My favorite example of that was when - in a rare move for him - Barr put down his bucket of extra crispy chicken, and bravely got out in front of the stolen election claims to tell the media that he'd found no evidence of fraud. It was literally weeks after the election. It was days after Amistad Project brought out the truck driver whose truck of ballots was stolen. But Barr figured out an amazing lifehack - Can't have evidence if there's no investigation! <rollsafe.gif>
I don't know the nature of the "year-long investigation" here but why should that convince anyone? They aren't just politically biased - they are criminally incompetent. 4chan autists could find out more about Hunter and Joe's links to China in one day than federal agents would ever discover in a year.
What IS the difference between evidence and proof?
Proof is the beyond reasonable doubt, evidence is the steps taken to get there. Your knife being in the murdered's house is evidence, but its not proof because it could be innocuous. At least that's my understanding.
Gotcha. Thanks.
So the distinction is more of a legal one.
In lay terms, proof and evidence are used fairly interchangeably.
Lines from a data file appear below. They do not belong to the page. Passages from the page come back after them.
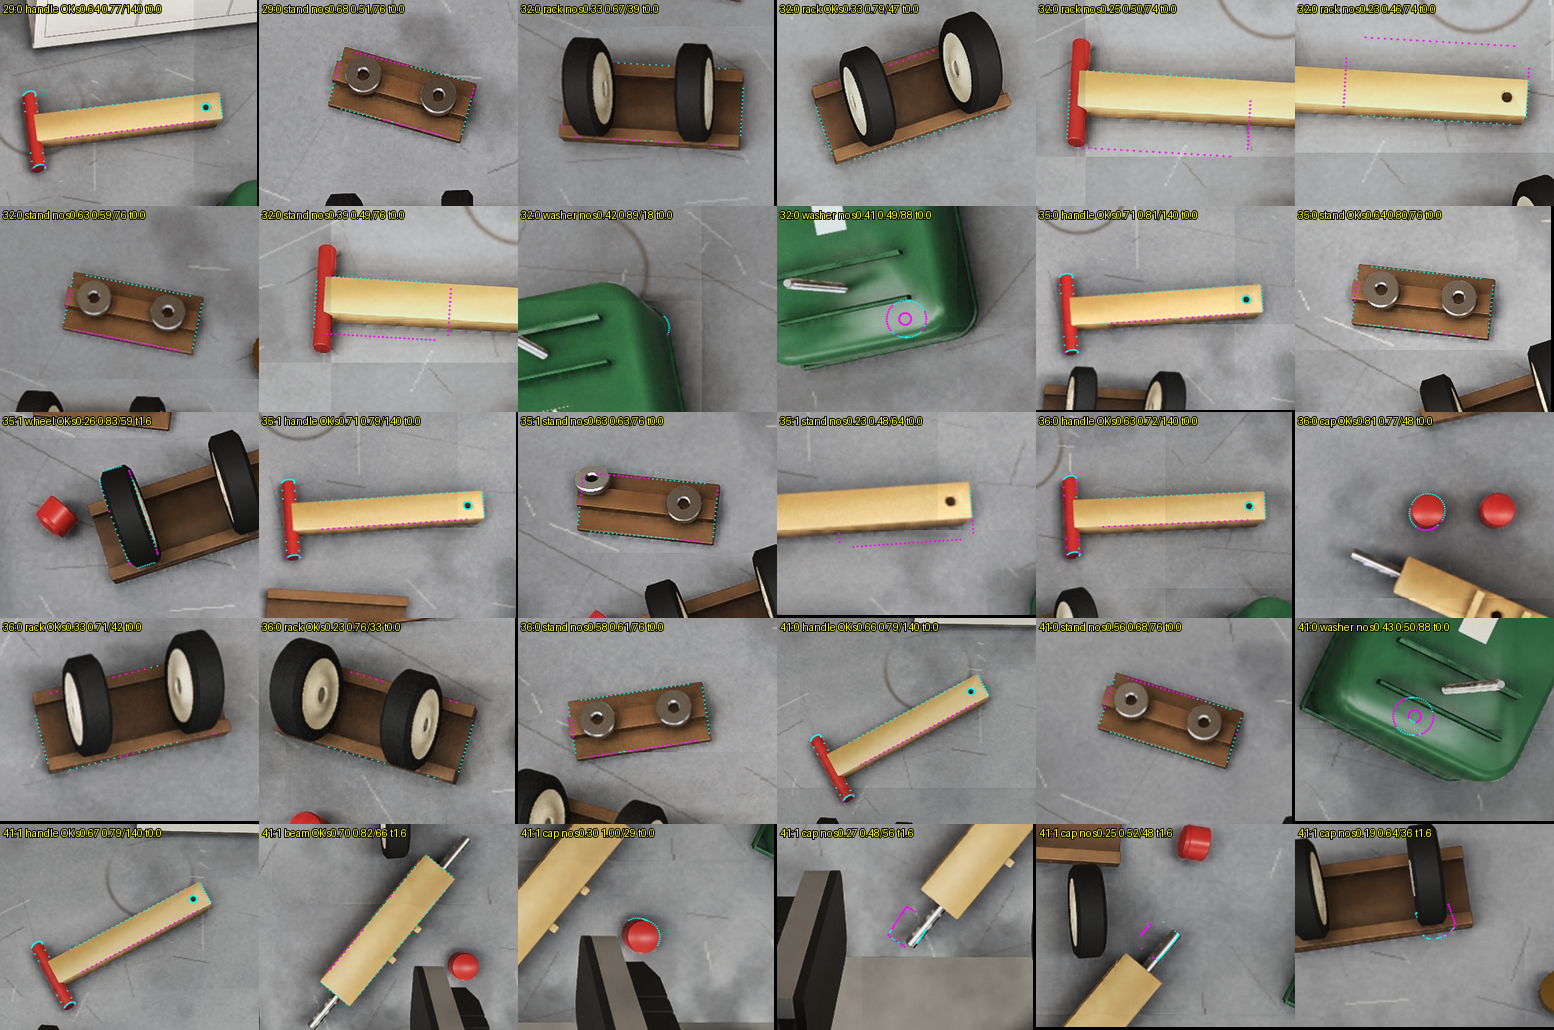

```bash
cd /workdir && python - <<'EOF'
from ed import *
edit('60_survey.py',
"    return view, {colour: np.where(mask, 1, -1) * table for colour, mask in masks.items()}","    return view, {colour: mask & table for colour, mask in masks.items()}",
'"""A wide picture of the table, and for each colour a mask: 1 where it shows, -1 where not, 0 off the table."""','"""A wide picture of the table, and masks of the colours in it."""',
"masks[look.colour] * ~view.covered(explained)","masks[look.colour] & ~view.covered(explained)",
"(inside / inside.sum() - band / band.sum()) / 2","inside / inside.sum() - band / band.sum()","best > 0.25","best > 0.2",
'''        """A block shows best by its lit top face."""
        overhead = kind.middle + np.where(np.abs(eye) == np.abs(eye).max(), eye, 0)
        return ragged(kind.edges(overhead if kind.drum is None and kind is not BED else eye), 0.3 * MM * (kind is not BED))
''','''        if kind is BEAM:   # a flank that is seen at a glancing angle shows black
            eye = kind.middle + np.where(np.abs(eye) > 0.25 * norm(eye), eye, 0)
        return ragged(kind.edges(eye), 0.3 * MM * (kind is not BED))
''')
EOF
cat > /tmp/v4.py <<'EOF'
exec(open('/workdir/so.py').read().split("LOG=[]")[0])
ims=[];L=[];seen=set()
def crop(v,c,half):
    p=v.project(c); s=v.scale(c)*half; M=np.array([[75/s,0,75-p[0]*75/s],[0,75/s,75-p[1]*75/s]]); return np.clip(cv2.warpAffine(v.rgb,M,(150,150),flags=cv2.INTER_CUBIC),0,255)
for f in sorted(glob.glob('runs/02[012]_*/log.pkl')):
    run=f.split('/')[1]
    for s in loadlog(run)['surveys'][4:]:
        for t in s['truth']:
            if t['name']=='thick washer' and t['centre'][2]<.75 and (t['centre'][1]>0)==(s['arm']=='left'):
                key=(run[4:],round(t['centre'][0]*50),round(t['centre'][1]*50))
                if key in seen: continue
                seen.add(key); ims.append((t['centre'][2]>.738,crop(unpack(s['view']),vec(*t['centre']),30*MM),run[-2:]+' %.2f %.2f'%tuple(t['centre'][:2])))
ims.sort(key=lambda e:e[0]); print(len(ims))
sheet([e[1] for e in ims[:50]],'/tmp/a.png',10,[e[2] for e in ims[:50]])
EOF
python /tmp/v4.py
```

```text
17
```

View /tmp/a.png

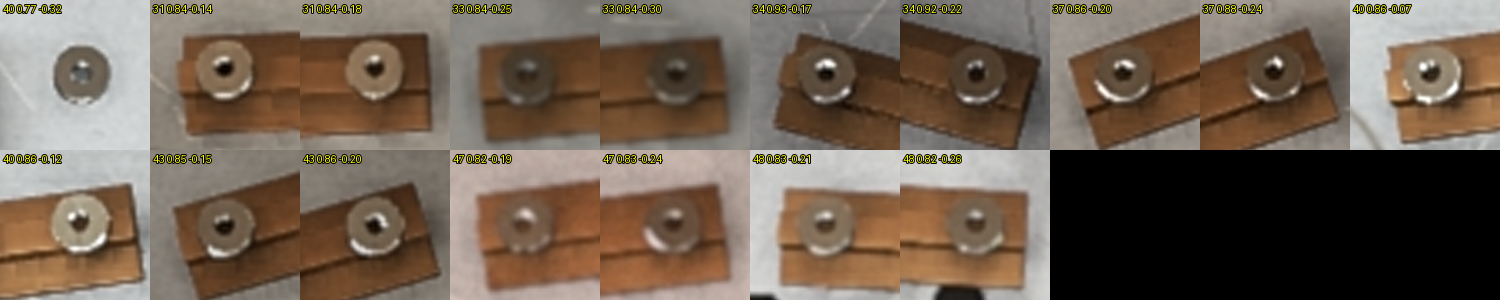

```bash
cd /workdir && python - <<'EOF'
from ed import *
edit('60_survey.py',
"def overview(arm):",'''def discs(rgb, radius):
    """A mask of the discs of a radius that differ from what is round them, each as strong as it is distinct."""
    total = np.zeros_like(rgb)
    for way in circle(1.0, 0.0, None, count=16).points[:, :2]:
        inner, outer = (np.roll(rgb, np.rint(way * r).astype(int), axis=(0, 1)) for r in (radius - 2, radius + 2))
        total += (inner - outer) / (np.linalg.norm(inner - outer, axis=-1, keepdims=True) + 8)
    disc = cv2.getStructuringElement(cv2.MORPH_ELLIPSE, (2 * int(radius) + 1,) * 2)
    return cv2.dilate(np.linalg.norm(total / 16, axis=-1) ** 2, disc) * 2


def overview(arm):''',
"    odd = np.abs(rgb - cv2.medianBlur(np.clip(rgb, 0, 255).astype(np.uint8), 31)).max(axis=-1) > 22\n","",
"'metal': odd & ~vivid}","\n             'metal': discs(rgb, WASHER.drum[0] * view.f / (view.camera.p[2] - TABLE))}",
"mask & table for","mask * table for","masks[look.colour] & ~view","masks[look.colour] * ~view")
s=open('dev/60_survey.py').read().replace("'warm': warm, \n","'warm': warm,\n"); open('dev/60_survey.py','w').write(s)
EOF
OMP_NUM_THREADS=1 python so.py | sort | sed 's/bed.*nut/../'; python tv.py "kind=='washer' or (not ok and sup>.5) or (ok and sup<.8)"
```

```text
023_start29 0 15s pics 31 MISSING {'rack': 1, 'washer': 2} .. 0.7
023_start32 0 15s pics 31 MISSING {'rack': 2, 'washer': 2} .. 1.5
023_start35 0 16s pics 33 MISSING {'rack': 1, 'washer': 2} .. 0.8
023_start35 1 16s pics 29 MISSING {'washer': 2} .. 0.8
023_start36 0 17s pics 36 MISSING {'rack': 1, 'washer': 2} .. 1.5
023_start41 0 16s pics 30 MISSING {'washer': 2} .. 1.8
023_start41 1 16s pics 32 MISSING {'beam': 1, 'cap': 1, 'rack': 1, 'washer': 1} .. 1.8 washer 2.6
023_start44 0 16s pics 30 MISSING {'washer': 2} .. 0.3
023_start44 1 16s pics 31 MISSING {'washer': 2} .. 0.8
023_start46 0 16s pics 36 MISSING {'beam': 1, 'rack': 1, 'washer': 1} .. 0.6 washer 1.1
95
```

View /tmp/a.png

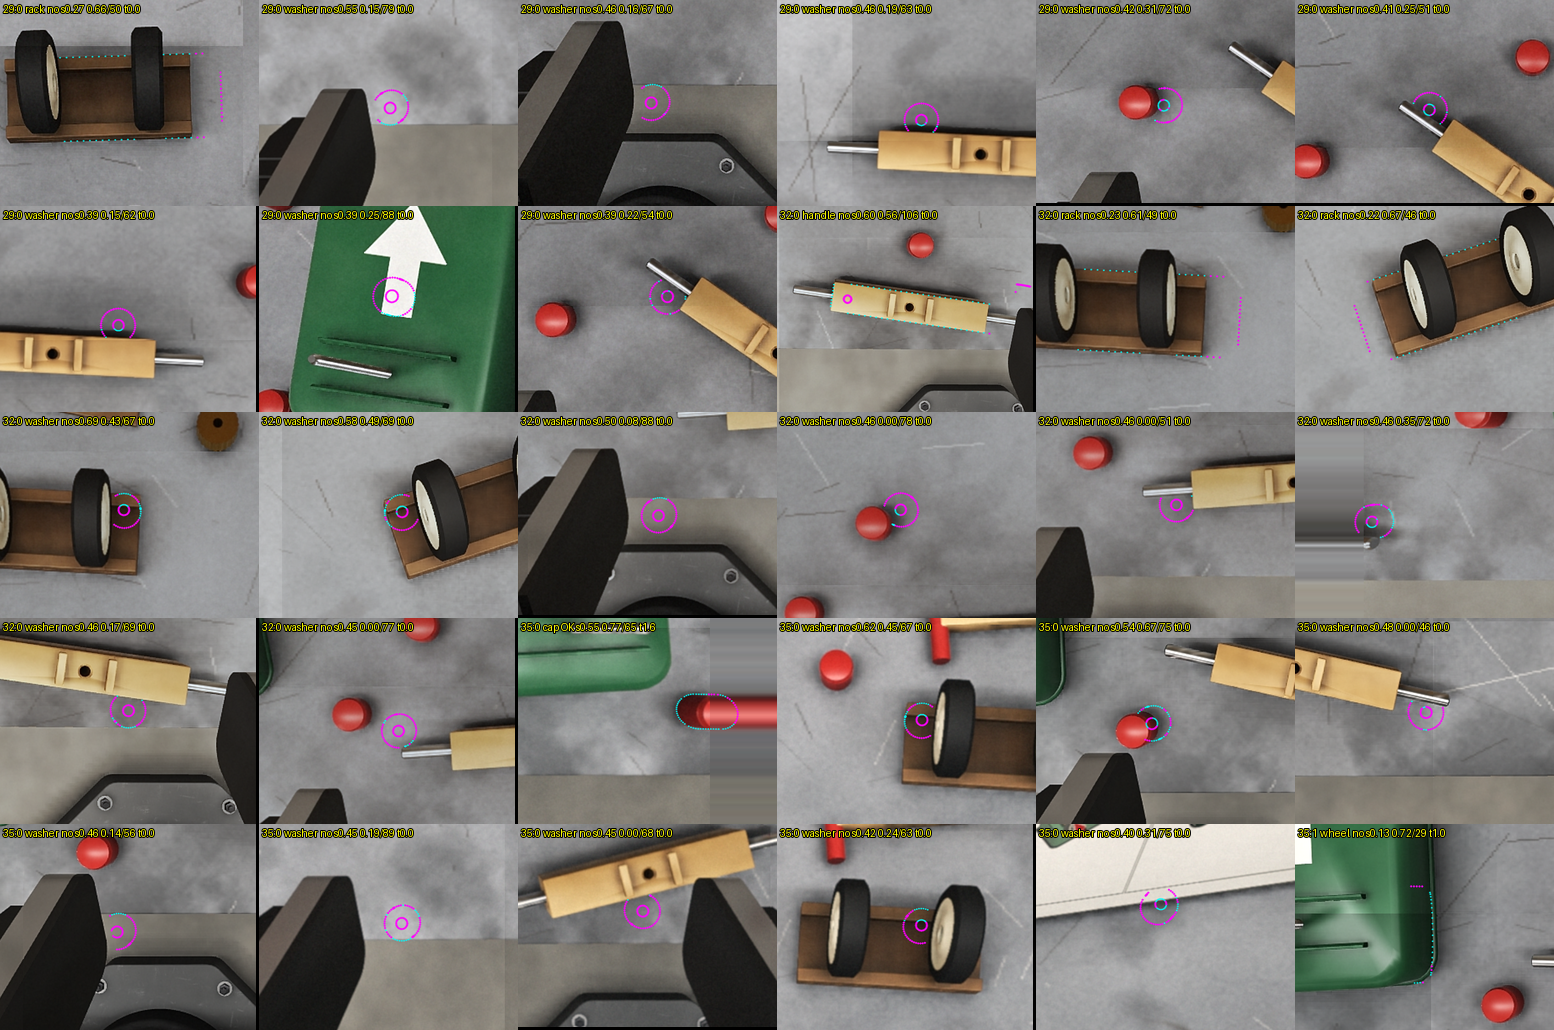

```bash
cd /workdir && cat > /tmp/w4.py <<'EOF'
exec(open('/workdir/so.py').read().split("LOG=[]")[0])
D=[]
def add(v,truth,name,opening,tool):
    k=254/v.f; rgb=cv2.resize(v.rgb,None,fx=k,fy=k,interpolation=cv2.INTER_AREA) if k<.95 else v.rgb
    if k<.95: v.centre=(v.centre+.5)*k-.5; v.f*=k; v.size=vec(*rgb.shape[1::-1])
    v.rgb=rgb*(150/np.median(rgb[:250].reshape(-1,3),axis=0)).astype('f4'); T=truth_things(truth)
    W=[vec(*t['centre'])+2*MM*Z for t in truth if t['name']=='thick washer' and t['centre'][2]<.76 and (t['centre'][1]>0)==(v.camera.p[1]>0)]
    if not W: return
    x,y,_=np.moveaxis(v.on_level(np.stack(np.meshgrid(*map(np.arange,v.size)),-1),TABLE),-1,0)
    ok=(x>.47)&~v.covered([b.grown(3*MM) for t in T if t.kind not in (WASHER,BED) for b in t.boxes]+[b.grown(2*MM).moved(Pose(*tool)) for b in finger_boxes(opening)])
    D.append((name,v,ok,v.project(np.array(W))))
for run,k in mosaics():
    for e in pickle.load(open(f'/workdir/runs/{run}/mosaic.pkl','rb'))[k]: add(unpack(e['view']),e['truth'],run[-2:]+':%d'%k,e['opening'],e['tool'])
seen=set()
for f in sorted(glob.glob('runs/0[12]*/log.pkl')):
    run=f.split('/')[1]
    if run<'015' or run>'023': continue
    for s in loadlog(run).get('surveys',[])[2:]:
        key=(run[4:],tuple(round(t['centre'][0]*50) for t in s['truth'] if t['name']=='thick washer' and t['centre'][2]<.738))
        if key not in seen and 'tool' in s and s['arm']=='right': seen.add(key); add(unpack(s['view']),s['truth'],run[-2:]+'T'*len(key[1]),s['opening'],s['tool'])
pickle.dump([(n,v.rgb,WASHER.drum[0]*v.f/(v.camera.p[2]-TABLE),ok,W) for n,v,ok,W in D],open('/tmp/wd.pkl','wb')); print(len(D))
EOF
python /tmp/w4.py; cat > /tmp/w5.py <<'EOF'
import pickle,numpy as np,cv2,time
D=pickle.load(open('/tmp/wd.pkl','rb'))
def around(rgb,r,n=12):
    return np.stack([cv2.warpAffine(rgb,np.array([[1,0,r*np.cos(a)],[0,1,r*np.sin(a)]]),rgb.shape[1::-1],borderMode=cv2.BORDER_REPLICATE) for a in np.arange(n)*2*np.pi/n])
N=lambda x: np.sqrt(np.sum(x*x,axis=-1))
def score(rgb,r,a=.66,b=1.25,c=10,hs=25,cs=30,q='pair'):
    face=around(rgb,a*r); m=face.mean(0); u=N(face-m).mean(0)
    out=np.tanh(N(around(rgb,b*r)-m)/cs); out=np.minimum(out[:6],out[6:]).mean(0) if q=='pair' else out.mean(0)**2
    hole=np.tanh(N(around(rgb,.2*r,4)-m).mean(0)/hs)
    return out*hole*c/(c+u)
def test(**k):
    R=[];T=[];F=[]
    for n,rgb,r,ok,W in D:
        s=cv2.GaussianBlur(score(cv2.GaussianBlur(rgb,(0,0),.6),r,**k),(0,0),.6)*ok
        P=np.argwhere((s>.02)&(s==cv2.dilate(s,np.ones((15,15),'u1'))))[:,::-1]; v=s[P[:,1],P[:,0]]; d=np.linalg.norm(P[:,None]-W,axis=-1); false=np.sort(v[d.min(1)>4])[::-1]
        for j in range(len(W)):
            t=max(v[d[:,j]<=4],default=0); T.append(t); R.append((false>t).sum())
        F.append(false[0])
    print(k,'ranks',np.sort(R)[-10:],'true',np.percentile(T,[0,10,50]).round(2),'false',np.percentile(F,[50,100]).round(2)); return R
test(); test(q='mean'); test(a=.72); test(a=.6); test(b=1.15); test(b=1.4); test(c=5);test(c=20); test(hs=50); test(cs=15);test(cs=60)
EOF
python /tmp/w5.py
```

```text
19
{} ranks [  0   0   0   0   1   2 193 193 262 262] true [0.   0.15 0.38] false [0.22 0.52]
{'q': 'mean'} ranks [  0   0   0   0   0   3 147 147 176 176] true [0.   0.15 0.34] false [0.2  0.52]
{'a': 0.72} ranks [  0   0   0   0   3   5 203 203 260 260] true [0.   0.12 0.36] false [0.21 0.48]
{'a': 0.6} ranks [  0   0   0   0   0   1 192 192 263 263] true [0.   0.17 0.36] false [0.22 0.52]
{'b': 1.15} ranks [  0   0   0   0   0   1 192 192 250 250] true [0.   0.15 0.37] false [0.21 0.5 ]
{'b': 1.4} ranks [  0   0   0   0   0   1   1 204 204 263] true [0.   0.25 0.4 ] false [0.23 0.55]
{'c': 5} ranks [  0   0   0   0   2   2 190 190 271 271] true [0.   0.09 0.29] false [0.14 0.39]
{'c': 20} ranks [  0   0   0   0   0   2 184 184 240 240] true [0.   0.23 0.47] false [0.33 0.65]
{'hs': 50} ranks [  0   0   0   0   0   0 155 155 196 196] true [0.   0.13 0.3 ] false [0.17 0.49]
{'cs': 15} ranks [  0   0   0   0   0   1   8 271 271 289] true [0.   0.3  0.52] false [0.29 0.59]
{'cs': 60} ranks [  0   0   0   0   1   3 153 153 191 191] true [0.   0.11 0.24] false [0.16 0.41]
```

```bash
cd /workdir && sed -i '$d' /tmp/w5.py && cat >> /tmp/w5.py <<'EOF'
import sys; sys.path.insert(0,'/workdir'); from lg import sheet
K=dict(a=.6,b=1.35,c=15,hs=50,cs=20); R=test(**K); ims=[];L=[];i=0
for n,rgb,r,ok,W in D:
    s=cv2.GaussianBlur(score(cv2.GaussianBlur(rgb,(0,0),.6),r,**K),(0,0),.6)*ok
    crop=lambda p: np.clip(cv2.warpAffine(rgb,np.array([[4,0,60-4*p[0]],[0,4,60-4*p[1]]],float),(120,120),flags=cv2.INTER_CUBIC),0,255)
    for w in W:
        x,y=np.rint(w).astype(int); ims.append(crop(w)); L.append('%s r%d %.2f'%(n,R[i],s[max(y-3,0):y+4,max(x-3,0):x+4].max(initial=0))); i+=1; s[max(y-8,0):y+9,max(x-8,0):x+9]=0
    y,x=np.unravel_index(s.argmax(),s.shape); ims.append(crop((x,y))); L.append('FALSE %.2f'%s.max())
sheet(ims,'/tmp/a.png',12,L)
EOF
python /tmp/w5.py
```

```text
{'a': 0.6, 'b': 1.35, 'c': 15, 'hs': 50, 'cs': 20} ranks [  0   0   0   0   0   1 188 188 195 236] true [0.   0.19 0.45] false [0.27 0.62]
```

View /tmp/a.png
His example is good but it's not only a legal distinction. Colloquially I think mixing them up is even worse because while in a legal setting all the parties will know exactly what their own jargon means, to a lay person proof carries a connotation of "being proven and factual" that evidence does not. We all know you might need lots of evidence to prove something, but nobody says "ok so you've got proof but is it enough proof to prove it?" Admittedly the words are synonymous but I would never use them interchangeably if I wanted to be precise. And journalism should be a technical, pedantic field as much as a court of law should be. Instead, news writers like to play with synonyms to sway emotions one way or another. Had they used "proof" in all the above examples over the last two years, some normies might wonder "Ok so it's not proven, but maybe they had some evidence?" And we can't allow that.